PolyFuel has developed a very thin membrane for fuel cells in handheld devices that it claims delivers 33% more power density than the previous industry benchmark.
LONDON Fuel cell membrane specialist PolyFuel, Inc., has developed an especially thin membrane for passive direct methanol fuel cells (DMFCs) that it says delivers 33 percent more power density than the previous industry benchmark.
Just 45 micron thick, the membrane is already being utilized or studied worldwide by original equipment manufacturers (OEMs) of hand-held devices, particularly in Japan.
Polyfuel (Mountain View, Calif.) says the significantly reduced thickness increases performance by reducing the resistivity of the membrane, while allowing a higher level of water back diffusion.
“PolyFuel has been working very hard with OEMs to refine its membrane technology to meet their specific needs,” said Jim Balcom, president and CEO of PolyFuel.
“Perhaps the most requested feature has been a thinner membrane that retained the methanol crossover, water crossover and durability advantages of our 62 micron membrane, while meeting aggressive, new fuel cell performance targets. We are pleased that we have been able to specifically engineer a membrane to meet these requests.”
The 45 micron membrane’s peak electrochemical performance in passive hardware at 40C is 80 milliwatts per square centimeter of membrane (80mW/cm2) at 0.28V versus 60mW/cm2 for the 62 micron membrane – a 33 percent improvement that results directly from the 27 percent reduction in thickness.
Balcom said Polyfuel is working with six major corporations that are developing DMFC systems, including NEC and Sanyo Electric. Of these six, five are already evaluating the 45-micron membrane for “near-term” commercial use, including conducting extensive durability and performance testing.
The new membrane will be available in both a hot-bondable version, and a conventional version.
"With all of the sizzle of new portable applications, such as downloading feature films to a mobile phone, or watching the news, the cold reality of 'where will the power come from?' is being completely under-reported," says Balcom.
"The truth is that, according to our customers, a consumer's daily mobile power requirements in 2007 will be at least four times what the best-available batteries can deliver today, and 2-1/2 times greater than experts believe batteries will ever deliver. As a mature technology, batteries are essentially tapped out."
He maintains that fuel cells, which use refillable or replaceable cartridges of methanol fuel, are on the verge of delivering the necessary continuous power levels that video- and wireless-intensive applications require. They will offer essentially continuous run times as replacement cartridges or refills.
Cell phone maker Samsung, at a recent industry seminar, confirmed that the functional energy requirements of 4G phones will be four times that of existing models.

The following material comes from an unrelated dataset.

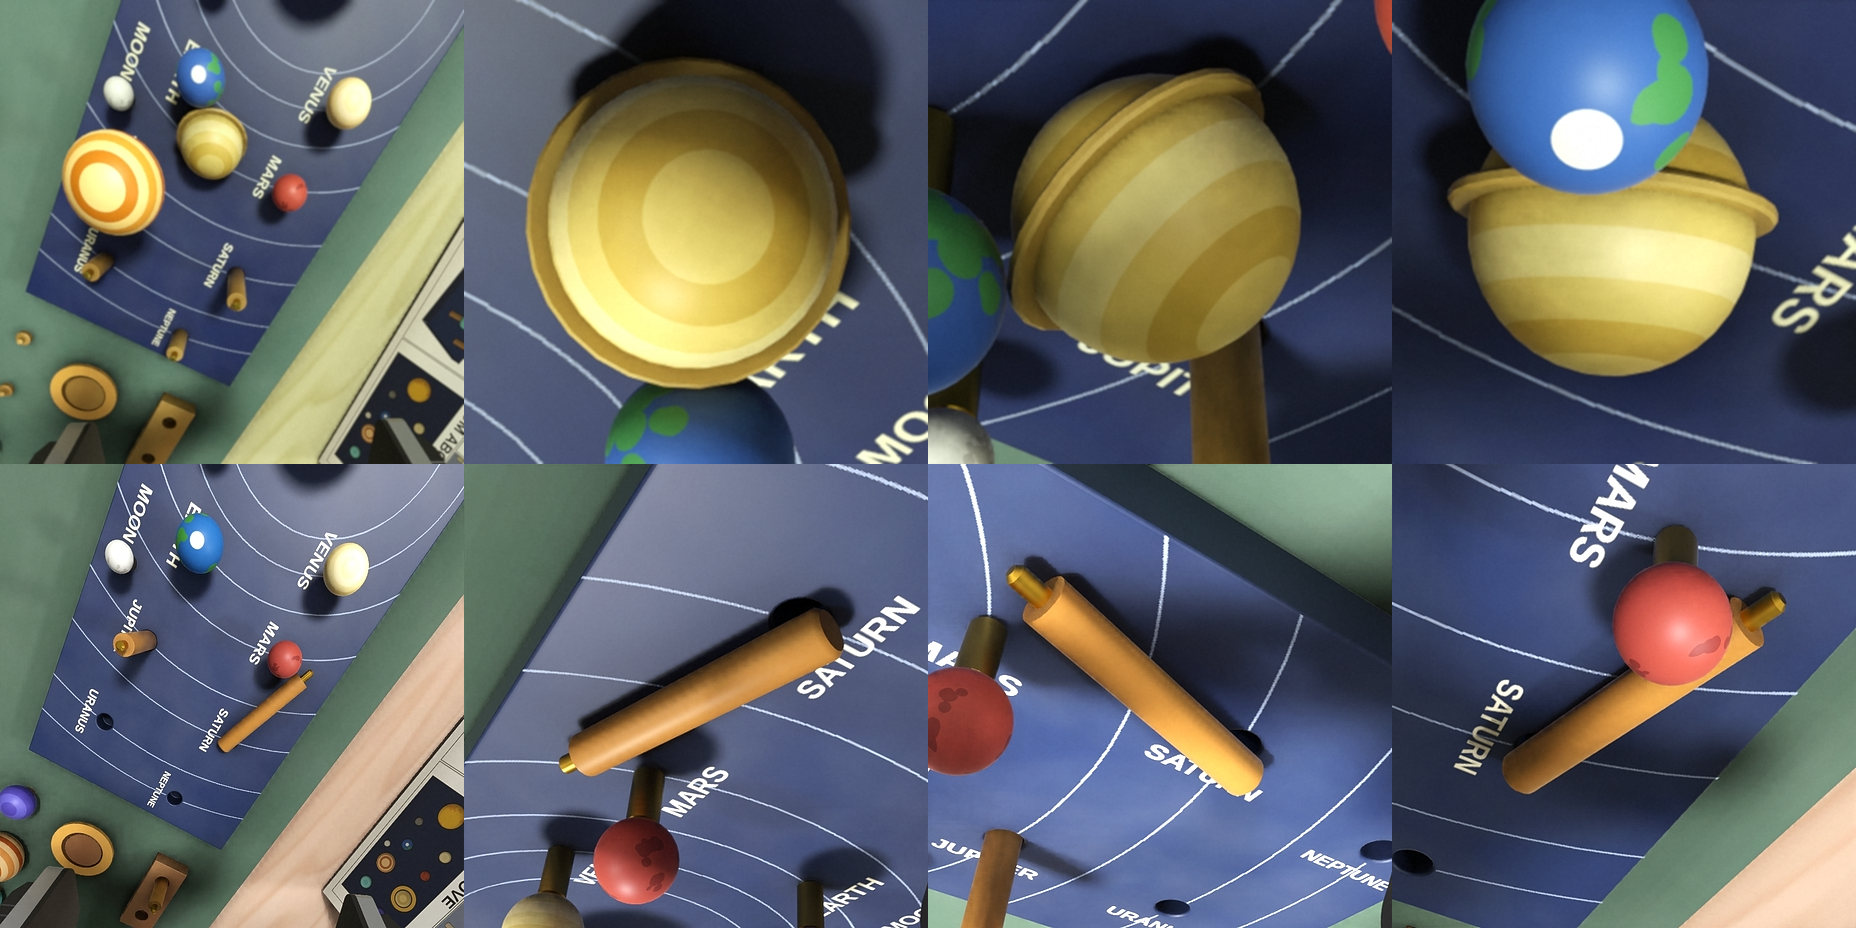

And market research group NanoMarkets, LC, in a September, 2005 report, predicted that in 2007, 4G phones, which run high-speed multimedia applications, will be able to have less than 30 minutes of talk time using contemporary batteries, and reiterated that today's 3G cell phones in some parts of Asia are already limited to 60 minutes talk time.
They concluded that lithium batteries cannot be safely advanced much further, "...with perhaps only a potential for a 50 percent improvement in battery energy density possible hereafter."
One problem has been that the airline industry has raised concerns about passengers being allowed to take or use micro fuel cells and methanol cartridges aboard aircraft. However, the ICAO (International Civil Aviation Organization) voted recently to allow passengers do this.
"This is a critical, non-technical advance towards the commercialization of portable fuel cells," said Balcom. "The rest is up to key component suppliers like PolyFuel and its customers.”